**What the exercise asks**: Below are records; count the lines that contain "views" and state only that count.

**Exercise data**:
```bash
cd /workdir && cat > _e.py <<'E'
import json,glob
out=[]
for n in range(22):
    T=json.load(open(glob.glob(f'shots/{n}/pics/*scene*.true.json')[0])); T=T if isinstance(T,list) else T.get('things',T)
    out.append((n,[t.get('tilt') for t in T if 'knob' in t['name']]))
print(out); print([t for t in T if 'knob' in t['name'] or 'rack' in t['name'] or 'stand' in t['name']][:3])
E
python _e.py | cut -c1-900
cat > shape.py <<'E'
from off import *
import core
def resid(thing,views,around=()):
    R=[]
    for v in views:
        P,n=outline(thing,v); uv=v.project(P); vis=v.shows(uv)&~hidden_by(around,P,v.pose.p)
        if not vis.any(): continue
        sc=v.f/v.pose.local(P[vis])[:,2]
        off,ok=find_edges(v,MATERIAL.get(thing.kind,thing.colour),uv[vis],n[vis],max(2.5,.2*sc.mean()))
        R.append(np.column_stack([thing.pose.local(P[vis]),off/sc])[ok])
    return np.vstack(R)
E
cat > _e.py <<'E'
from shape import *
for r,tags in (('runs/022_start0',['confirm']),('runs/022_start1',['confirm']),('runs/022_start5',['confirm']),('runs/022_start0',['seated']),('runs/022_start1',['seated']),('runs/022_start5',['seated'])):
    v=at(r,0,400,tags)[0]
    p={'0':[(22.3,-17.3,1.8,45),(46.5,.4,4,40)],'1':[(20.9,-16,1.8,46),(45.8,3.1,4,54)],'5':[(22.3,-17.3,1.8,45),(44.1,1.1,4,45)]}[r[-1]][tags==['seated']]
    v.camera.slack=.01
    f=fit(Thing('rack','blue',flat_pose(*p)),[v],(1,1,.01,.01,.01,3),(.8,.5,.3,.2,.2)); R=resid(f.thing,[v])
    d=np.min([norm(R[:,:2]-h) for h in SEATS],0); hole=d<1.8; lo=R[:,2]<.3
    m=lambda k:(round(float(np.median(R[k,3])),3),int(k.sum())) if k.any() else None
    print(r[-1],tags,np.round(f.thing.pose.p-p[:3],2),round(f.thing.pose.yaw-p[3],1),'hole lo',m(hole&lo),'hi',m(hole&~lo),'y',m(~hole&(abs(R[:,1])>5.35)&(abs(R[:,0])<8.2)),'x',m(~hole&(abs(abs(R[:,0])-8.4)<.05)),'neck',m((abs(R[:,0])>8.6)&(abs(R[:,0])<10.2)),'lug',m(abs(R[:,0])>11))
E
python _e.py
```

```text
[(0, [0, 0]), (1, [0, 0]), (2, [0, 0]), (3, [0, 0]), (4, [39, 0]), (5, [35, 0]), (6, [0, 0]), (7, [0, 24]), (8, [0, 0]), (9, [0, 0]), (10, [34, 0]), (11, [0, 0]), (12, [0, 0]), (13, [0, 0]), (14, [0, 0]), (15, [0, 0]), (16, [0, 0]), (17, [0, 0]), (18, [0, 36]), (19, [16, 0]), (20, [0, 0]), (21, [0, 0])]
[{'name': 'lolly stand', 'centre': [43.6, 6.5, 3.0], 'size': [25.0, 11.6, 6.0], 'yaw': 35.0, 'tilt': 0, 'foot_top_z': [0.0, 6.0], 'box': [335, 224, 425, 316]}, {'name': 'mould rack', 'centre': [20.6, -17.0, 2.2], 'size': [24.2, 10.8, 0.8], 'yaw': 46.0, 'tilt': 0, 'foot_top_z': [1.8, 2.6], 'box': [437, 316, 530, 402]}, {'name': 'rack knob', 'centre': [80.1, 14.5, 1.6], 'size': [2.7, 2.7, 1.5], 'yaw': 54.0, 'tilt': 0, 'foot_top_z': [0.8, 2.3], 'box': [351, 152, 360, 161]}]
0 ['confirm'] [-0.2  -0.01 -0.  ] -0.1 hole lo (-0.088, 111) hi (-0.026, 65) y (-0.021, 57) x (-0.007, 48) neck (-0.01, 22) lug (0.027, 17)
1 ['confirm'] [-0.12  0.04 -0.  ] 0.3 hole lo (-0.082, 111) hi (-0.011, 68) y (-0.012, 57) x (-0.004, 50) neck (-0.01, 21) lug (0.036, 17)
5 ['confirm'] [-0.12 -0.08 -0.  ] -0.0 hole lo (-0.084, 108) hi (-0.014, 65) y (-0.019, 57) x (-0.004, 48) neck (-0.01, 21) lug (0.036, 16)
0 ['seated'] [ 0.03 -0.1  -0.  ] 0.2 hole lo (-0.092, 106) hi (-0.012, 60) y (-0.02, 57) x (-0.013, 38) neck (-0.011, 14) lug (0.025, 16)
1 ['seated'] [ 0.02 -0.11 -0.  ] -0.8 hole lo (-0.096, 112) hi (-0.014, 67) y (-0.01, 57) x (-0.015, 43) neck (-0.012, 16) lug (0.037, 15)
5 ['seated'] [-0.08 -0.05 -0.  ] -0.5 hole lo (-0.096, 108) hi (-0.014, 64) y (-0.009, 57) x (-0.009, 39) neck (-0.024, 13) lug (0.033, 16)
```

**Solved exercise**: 2